Chicago's full jail shows court reform needed

A 17-year-old picked up by suburban police is charged with attempted residential burglary. A week later, the same policemen arrest the same youth, who is charged with another burglary.

He was one of scores being released each day from the Cook County Jail, without bail, due to a US court order limiting jail overcrowding.

This problem has underscored the need for changes in what is considered to be the nation's largest unified court system.

The jail crisis has coincided with release of the final report of a blue-ribbon commission on needed reforms to prevent corruption, some of which are also aimed at reducing the county court system's backlog.

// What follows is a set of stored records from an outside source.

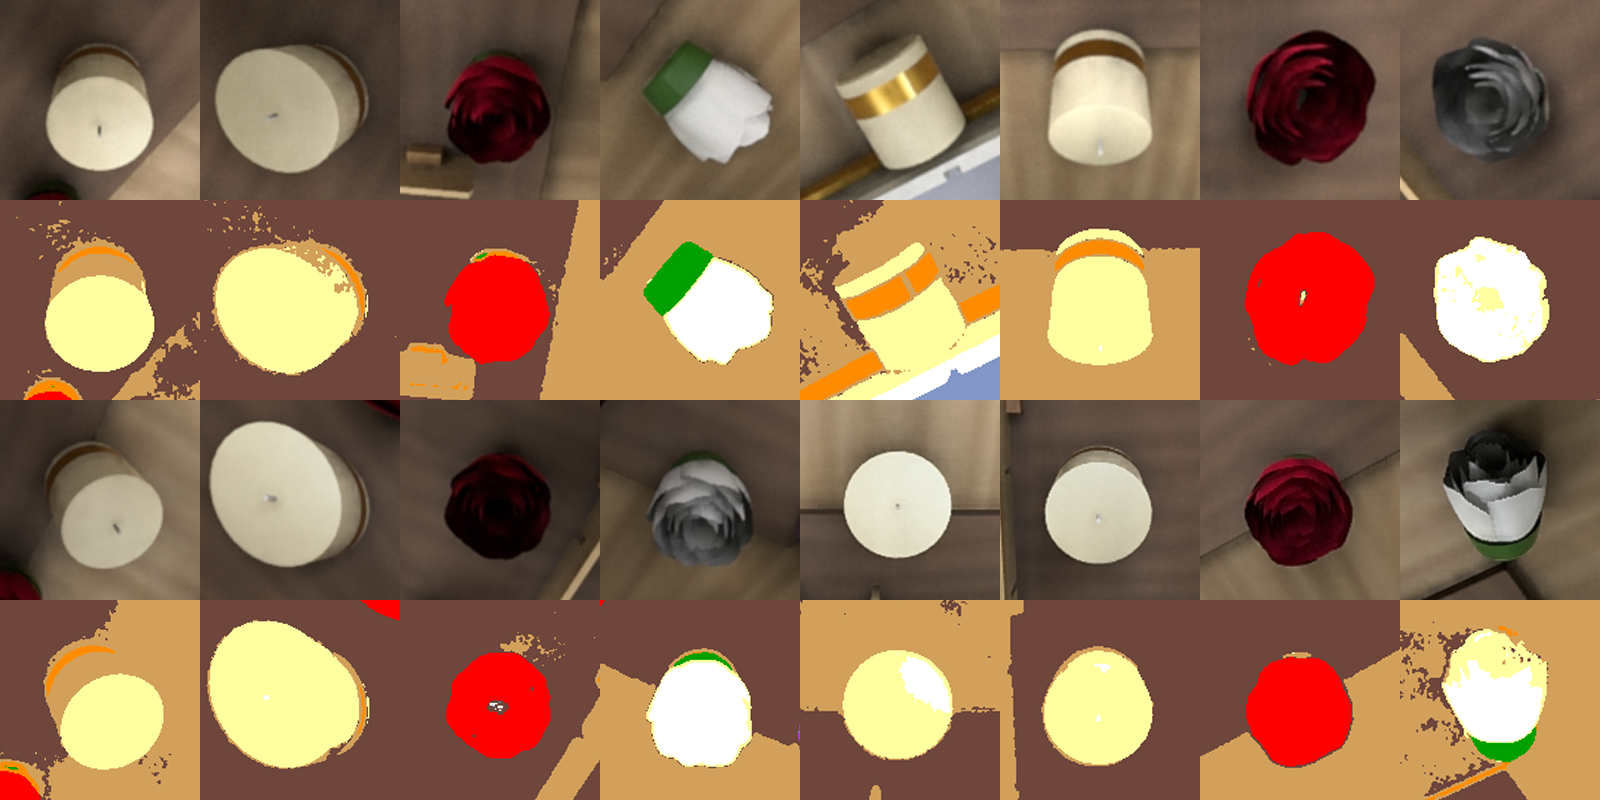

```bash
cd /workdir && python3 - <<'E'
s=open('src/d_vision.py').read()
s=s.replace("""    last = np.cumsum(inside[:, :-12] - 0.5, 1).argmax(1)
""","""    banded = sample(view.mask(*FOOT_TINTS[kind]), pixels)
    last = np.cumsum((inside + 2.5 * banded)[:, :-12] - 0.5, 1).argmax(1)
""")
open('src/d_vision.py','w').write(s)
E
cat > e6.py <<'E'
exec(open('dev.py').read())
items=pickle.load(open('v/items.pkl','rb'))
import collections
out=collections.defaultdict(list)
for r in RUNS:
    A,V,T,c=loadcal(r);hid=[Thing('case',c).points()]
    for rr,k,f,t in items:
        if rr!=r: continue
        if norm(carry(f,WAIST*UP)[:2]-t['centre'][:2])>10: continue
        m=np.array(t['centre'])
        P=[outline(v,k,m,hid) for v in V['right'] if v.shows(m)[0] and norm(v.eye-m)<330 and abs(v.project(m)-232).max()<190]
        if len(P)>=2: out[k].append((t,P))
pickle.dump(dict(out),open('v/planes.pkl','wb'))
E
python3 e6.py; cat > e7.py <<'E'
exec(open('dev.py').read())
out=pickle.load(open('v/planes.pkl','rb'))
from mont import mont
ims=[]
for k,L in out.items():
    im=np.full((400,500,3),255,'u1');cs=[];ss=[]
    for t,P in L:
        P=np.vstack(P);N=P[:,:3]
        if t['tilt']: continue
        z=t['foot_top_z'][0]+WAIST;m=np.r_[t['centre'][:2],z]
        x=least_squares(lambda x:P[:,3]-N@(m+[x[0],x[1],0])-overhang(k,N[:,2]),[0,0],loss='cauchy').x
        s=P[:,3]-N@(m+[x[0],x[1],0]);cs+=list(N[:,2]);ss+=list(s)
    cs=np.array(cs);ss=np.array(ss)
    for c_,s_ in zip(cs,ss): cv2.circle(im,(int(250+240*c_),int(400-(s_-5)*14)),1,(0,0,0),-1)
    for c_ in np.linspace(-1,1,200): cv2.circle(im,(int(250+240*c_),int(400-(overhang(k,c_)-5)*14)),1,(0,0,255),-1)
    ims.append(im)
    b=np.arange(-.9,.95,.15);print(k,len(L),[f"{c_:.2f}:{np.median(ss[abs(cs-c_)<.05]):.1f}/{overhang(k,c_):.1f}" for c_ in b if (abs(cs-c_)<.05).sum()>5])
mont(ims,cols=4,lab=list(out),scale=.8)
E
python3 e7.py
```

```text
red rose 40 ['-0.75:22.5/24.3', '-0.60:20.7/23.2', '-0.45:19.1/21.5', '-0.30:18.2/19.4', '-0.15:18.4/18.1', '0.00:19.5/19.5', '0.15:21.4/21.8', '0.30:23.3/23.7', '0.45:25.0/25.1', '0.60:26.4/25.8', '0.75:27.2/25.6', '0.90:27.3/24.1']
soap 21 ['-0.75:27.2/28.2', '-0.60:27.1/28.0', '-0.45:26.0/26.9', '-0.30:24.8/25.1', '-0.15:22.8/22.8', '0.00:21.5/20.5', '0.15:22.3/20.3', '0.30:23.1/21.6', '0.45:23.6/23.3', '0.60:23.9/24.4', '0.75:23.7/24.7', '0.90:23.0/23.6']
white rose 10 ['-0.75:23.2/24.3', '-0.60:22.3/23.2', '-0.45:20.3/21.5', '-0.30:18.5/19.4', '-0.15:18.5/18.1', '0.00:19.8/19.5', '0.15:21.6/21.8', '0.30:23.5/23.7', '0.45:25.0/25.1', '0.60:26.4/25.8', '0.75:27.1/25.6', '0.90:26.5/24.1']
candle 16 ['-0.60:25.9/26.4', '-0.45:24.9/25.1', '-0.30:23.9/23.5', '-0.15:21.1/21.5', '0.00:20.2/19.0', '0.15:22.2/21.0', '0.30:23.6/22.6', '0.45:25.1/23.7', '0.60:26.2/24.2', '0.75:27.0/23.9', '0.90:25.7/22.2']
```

In the past year or two, jail stays have tripled to an average of about 140 days, says director Spencer Leak, due partly to increased arrests and changes in laws that increase court delays. Judges report an increase in court cases too far above recommended judicial workloads, and police say the jail releases are contributing to an increase in Chicago gang violence this year.

``When you're arresting the same people two or three times, you are just doing your work two or three times,'' says Chicago Police Superintendant LeRoy Martin. Increased gang arrests, he says, have contributed to the pressure on the jail. ``I need somewhere to separate these people from society.''

Mr. Leak and others want the jail stays shortened by increasing the number of courts and the screening of narcotics cases before trial. Proposals also include more funds for probation programs and improvements in the bail system to monitor potentially dangerous inmates.

For example, a new $60 million jail building with 750 beds has been proposed, along with short-term measures such as the use of electronic monitoring bracelets on released prisoners, small, temporary jails near the current structure, and the use of private facilities to house prisoners in work-release programs.

But Michael Mahoney, executive director of the John Howard Association, a prison reform group, warns that ``if we had 750 more beds today, we could stop the release program for two weeks and then would have to reinstitute it again. Longer-term changes are needed.''

In the past, Mr. Mahoney says, local officials failed to make such changes despite a long-standing federal court order that restricts overcrowding at the Cook County Jail.

Some of the anti-corruption reforms proposed by the blue-ribbon panel relate to reducing court backlog, though they are mainly a response to Operation Greylord.

That federal probe led to the conviction of 41 lawyers, 11 judges, and 21 court-related staff, according to the commission, which has recommended about 200 reforms across four years, only about 70 of which have been adopted so far. Recommendations include a call for an ongoing, active presence in courts here by state and county investigators, and ``merit selection'' of judges, rather than judicial elections, to take politics out of the courts. Opponents have criticized ``merit selection'' for reducing public input into judicial selections.